Women who opt to remove one or both ovaries during a hysterectomy may be doubling their risks for heart disease, cancer, and premature death. This finding is tragically ironic since removal of the ovaries is typically associated with significant decreases in the risk for ovarian cancer, one of the biggest killers of cancer-related deaths for women.
In one of the largest studies ever conducted, scientists at the University of Warwick's Medical School analyzed data from over 113,000 patients who underwent a hysterectomy at anytime during a ten-year span, from 2004 to 2014. The women’s age ranged from 35-45. About a third of the cohort had no ovaries as these were taken out along with the uterus during the hysterectomy.

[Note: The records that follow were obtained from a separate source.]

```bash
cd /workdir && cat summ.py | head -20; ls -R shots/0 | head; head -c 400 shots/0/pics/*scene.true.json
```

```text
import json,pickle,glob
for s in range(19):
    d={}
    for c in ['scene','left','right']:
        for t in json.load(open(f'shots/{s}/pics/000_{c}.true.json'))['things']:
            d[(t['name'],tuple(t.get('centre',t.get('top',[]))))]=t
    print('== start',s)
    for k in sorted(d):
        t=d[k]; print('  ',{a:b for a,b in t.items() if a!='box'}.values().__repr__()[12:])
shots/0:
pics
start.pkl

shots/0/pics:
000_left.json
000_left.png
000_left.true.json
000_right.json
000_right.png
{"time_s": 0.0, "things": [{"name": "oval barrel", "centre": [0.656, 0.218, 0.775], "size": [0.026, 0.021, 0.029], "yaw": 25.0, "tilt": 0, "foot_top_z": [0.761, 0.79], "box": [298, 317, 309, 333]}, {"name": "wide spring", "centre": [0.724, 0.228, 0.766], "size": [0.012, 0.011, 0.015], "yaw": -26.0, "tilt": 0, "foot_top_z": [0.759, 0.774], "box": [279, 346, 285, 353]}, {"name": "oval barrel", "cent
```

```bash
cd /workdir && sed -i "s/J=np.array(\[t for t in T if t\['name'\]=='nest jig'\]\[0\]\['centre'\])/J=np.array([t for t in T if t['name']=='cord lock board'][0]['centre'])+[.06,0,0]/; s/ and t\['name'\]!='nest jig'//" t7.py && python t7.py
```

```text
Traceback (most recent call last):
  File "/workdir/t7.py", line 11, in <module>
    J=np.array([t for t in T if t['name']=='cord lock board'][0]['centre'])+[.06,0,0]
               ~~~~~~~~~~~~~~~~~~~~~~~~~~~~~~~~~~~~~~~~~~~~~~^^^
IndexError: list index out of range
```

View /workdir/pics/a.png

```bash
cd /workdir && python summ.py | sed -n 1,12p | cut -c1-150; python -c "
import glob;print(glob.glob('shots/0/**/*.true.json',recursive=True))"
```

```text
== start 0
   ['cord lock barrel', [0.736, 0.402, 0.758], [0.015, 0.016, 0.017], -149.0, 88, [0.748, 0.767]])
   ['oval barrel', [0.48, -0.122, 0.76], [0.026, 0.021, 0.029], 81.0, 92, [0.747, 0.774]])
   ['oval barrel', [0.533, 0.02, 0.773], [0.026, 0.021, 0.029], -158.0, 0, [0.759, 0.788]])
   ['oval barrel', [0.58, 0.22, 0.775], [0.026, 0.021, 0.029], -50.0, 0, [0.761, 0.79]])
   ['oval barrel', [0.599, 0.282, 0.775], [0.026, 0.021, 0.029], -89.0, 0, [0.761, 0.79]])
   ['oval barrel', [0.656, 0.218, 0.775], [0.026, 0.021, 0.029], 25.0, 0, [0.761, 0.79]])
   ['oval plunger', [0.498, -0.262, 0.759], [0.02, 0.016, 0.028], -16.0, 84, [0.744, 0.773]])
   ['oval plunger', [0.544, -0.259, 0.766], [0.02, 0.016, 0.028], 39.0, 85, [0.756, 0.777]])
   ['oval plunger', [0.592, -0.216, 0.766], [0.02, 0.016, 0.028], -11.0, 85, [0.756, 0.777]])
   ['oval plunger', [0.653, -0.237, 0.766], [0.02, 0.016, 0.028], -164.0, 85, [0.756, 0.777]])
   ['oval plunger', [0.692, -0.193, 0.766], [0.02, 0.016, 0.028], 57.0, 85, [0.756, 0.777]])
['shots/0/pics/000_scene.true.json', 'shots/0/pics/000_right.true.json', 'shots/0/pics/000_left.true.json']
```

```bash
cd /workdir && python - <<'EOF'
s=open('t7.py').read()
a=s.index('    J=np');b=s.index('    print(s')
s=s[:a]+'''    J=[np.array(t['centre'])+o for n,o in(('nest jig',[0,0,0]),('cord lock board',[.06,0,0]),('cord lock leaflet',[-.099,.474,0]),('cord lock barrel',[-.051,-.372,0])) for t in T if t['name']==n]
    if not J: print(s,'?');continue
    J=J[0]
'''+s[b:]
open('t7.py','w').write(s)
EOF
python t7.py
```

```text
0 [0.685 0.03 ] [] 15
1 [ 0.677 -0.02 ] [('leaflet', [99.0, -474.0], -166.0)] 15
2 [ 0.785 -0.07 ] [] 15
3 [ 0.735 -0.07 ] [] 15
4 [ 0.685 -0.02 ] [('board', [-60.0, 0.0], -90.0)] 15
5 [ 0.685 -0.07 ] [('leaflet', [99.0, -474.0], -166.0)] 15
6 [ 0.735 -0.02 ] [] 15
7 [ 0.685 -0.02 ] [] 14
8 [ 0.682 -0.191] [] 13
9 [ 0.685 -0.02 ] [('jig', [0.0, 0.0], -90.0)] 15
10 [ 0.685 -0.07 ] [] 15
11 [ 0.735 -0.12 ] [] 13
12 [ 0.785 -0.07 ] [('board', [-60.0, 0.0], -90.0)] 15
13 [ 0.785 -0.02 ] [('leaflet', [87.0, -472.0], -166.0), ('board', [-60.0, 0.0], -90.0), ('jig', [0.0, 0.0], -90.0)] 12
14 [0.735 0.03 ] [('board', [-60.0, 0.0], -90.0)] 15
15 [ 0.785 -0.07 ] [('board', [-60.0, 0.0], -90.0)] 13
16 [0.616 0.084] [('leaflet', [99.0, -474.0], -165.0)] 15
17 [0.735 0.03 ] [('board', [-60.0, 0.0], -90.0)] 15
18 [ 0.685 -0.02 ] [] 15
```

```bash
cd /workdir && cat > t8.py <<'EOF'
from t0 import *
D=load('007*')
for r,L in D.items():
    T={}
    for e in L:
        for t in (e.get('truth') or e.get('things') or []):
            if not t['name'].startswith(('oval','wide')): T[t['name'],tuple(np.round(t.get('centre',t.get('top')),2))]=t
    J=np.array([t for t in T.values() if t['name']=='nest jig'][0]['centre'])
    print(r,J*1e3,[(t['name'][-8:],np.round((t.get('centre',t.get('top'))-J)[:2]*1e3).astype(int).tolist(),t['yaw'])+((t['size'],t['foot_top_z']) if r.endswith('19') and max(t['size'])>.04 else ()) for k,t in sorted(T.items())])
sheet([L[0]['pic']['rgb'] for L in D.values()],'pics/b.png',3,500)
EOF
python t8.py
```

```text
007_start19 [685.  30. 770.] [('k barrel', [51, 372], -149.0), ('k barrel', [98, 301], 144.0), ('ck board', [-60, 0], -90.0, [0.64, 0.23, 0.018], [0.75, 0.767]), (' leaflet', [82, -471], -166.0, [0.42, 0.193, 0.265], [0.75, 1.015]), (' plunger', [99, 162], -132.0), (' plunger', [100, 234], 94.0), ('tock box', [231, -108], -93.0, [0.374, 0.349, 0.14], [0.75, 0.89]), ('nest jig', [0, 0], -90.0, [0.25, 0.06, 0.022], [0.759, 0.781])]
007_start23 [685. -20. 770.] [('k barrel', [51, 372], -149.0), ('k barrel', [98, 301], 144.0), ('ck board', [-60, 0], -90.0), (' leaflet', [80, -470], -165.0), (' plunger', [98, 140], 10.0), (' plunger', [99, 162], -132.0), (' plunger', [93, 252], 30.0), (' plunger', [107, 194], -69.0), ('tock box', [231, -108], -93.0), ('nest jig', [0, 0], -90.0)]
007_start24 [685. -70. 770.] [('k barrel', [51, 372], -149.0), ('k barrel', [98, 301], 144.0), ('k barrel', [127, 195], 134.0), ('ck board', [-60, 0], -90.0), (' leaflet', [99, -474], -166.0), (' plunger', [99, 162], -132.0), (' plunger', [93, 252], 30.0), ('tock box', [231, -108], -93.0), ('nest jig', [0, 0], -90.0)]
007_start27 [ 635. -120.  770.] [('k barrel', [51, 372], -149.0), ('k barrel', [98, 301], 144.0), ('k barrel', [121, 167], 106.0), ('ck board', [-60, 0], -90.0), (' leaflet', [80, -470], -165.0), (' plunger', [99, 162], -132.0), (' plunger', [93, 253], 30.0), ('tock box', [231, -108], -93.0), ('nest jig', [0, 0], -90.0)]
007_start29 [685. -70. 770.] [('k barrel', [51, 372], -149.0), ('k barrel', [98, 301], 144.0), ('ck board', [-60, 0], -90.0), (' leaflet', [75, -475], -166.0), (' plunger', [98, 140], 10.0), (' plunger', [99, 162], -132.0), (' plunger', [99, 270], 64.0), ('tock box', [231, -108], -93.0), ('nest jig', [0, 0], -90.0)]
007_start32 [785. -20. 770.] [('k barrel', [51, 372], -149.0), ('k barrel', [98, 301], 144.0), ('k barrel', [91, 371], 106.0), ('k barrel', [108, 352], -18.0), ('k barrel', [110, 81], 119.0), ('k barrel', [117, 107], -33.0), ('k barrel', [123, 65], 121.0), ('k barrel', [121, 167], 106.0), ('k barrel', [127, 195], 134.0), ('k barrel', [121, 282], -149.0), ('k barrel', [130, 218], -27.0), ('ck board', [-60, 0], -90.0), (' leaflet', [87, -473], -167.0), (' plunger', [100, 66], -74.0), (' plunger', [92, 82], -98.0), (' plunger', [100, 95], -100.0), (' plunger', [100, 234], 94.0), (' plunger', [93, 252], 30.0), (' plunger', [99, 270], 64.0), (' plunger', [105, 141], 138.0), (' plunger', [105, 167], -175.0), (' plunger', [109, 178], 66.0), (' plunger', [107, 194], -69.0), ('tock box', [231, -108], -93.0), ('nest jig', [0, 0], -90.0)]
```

When they compared mortality and health data between the women who retained their ovaries versus women who either only had one or no ovaries, the researchers noted a striking trend. Specifically, women who had conserved their ovaries had a reduced risk of developing ischemic heart disease (coronary artery disease) or cancer after hysterectomy, than those whose ovaries were removed. This also correlated with mortality: more women died after the hysterectomy that included ovary removal than women who retained their ovaries.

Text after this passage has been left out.